Secondo l’ultimo report dell’ufficio per il supercoordinamento sulla sicurezza dei cantieri (a piazza San Bernardino) al 31 marzo il 75% degli operai della ricostruzione è formato da italiani, tradotto in numeri sono 2.564; quasi il 25% è costituito da stranieri, per un totale di 3.414 maestranze.
Secondo l’ultimo report dell’ufficio per il supercoordinamento sulla sicurezza dei cantieri (a piazza San Bernardino) al 31 marzo il 75% degli operai della ricostruzione è formato da italiani, tradotto in numeri sono 2.564; quasi il 25% è costituito da stranieri (per lo più rumeni, albanesi e macedoni), per un totale di 3.414 maestranze. I dati emergono dall’accreditamento per il “badge elettronico”, ideato per i lavoratori impegnati nella ricostruzione e stabilito con un’ordinanza del sindaco Massimo Cialente nel 2015. Strumento che avrebbe dovuto monitorare gli operai (e le ditte) della ricostruzione post-sisma, fotografare la provenienza, controllare i cantieri attivi e i flussi di manodopera delle ditte principali e subappaltatrici. E fare da “sentinella” contro eventuali infiltrazioni mafiose nel più grande cantiere d’Italia. Invece la lentezza del Parlamento – che avrebbe dovuto normare il badge, strumento unico in Italia e che sarebbe utile anche nella ricostruzione dei territori colpiti dai recenti terremoti – è efficace soltanto a metà, in quanto i 3.414 operai accreditati (da cui si devono detrarre 300 operai che hanno riconsegnato il badge per la chiusura dei cantieri) non corrispondono al numero effettivo di lavoratori operanti nei cantieri della ricostruzione dell’Aquila, come spiega l’ingegnere Giuseppe Galassi dell’Ufficio per il supercoordinamento.

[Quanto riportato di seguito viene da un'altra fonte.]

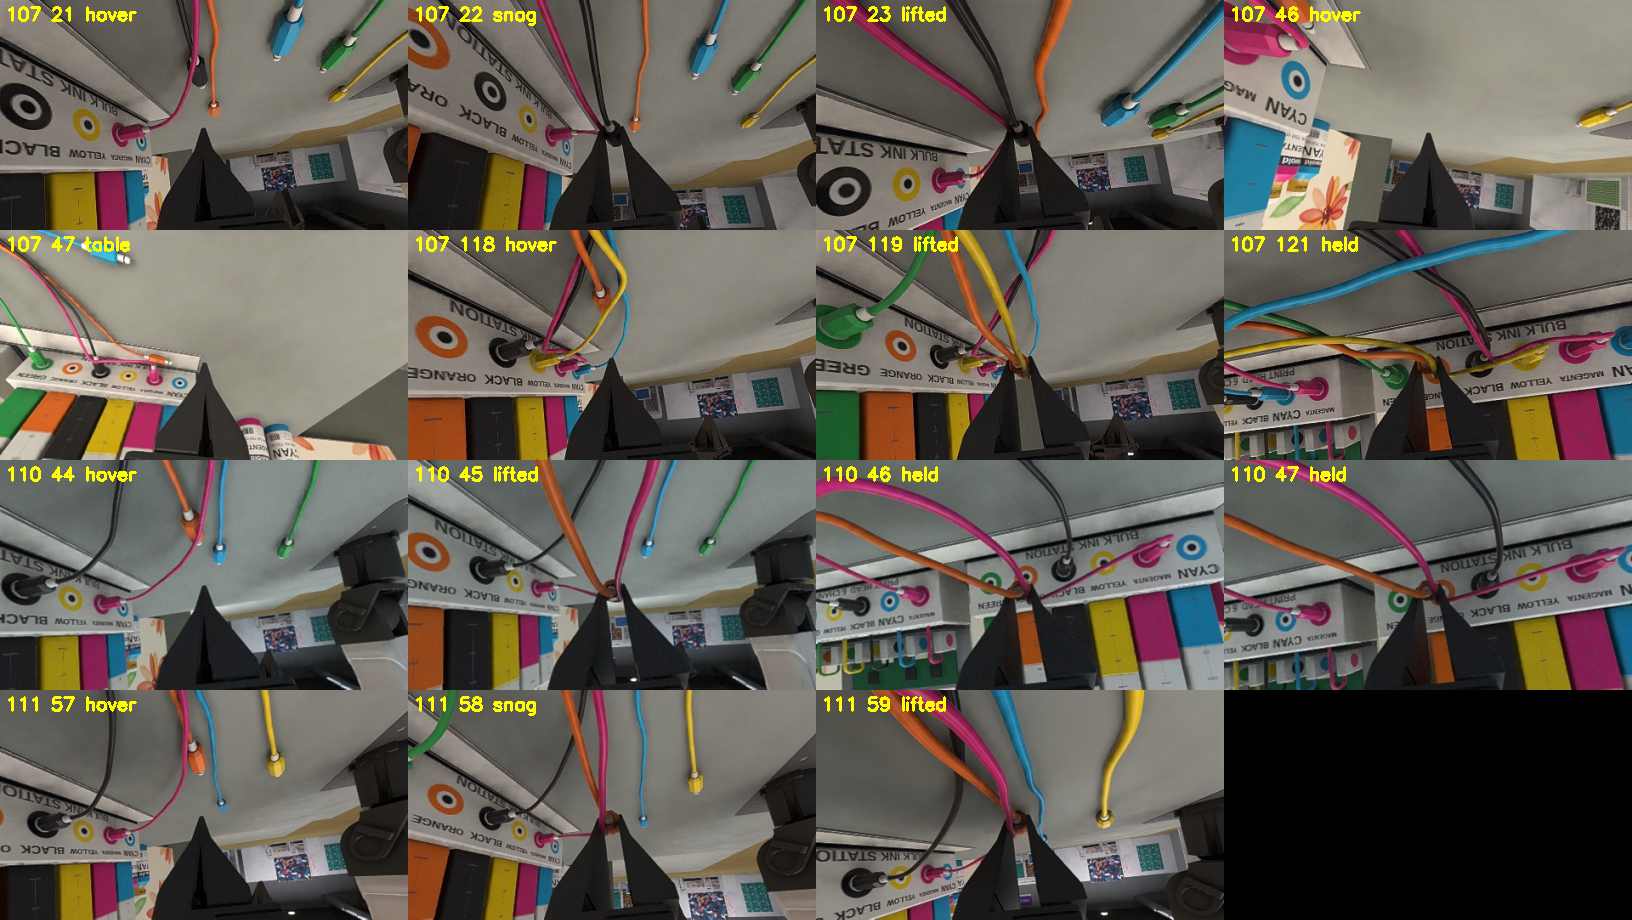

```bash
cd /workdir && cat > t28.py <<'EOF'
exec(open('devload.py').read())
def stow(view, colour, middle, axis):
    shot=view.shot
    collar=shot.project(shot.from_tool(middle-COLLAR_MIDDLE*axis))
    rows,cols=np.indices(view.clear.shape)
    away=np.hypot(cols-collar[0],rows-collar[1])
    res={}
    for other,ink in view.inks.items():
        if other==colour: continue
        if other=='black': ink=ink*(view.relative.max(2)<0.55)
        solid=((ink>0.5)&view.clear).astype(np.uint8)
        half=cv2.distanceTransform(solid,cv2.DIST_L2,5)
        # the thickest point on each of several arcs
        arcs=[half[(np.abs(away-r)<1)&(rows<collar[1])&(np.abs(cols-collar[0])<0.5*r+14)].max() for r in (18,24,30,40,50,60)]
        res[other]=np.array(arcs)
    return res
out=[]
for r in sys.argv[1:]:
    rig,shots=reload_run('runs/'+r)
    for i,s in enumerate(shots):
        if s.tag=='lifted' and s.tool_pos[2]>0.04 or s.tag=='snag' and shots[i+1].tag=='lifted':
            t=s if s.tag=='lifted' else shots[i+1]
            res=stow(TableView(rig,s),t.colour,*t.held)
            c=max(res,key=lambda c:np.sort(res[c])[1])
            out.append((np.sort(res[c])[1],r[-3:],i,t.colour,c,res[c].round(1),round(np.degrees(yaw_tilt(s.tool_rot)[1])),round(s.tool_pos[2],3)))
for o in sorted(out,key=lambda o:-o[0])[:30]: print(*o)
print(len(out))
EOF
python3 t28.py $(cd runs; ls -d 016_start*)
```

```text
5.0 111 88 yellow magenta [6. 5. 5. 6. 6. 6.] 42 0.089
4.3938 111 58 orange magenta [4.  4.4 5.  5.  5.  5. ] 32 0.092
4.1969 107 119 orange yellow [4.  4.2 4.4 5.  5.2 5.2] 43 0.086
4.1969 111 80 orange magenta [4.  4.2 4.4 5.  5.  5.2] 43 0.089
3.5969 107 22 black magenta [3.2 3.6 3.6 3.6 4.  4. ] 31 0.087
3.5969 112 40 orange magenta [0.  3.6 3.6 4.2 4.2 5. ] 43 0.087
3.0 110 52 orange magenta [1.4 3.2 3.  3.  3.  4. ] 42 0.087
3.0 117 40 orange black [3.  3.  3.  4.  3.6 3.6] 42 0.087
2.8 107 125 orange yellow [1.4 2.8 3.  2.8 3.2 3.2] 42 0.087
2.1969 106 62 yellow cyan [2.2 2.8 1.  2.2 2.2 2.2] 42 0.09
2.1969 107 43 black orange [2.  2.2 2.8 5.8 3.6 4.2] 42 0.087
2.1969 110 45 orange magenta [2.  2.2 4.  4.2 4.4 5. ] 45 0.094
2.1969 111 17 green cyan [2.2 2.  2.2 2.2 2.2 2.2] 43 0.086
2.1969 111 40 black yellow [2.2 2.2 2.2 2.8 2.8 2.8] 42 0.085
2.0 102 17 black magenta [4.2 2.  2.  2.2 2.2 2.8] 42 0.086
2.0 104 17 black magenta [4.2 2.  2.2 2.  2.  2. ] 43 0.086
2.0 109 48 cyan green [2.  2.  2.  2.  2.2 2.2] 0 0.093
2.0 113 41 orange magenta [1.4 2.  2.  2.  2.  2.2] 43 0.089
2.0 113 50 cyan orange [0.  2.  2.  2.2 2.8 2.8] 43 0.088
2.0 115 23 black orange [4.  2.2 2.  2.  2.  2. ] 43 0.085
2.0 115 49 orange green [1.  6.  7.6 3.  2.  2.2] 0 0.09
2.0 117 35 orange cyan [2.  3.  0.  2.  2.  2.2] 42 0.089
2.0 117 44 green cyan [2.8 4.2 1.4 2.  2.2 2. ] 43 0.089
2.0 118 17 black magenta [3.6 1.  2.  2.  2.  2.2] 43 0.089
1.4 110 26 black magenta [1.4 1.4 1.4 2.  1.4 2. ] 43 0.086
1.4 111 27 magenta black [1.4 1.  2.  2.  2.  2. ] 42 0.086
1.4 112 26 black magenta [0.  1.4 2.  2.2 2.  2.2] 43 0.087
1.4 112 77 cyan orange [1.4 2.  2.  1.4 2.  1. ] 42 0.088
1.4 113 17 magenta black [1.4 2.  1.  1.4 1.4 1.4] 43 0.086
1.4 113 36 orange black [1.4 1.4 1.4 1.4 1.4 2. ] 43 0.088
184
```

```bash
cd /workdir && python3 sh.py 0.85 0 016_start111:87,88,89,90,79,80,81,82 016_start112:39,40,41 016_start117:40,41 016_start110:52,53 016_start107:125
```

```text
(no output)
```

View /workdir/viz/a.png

Risultano impegnate nella ricostruzione del territorio comunale circa 650 imprese, di cui 400 in centro storico (molte imprese seguono più di un cantiere) e 250 tra frazioni e periferie: facendo una stima in base al tipo di cantieri, dovrebbero essere accreditati tra i 6.500 e i 10mila operai. Il Governo avrebbe dovuto recepire lo strumento negli emendamenti presentati in Parlamento due anni fa, ma da allora è tutto fermo, perché senza l’obbligatorietà delle norme le ditte non si preoccupano di richiedere il tesserino, come spiega l’ingegnere Giuseppe Galasis dell’Ufficio per il supercoordinamento sulla sicurezza nei cantieri. Il badge è Uno strumento di cui si avvalgono anche la Prefettura e il relativo coordinamento per la sicurezza nei cantieri, e tutte le forze dell’ordine a caccia di furbetti e criminali.
“Se fosse obbligatorio i numeri emersi sarebbero di gran lunga superiori. Si tratta di un’attività di screening – spiega l’assessore alla Ricostruzione Pietro Di Stefano – che potrebbe essere utile a tante altre realtà in cui si sta affrontando la ricostruzione, come Amatrice o Norcia, per mantenere alto il livello di sicurezza, contrastare il lavoro nero e lo sfruttamento della manodopera”.
Il compito demandato al Comune dal Comitato coordinamento per l’alta sorveglianza delle grandi opere del ministero dell’Interno è di fare la rivelazione dei dati dei lavoratori, in quanto il Comune fa parte dell’Osservatorio per il flusso della manodopera istituito alla Prefettura dell’Aquila, e il Comune ha istituito un ufficio dedicato a questo lavoro: l’Ufficio per il supercoordinamento sulla sicurezza nei cantieri. Il Comune ha sviluppato un software e rilascia un badge elettronico agli operai che si accreditano. Le ditte non si ritengono obbligate, stiamo aspettando un provvedimento dall’autorità nazionale che dia questo obbligo.
“Tutto quello che succede dopo per quanto riguarda il controllo della Asl e dell’Ispettorato del lavoro, il Comune non lo sa – aggiunge Galassi – ma comunque invia ogni mese alla Prefettura dell’Aquila il database per le attività di loro competenza”.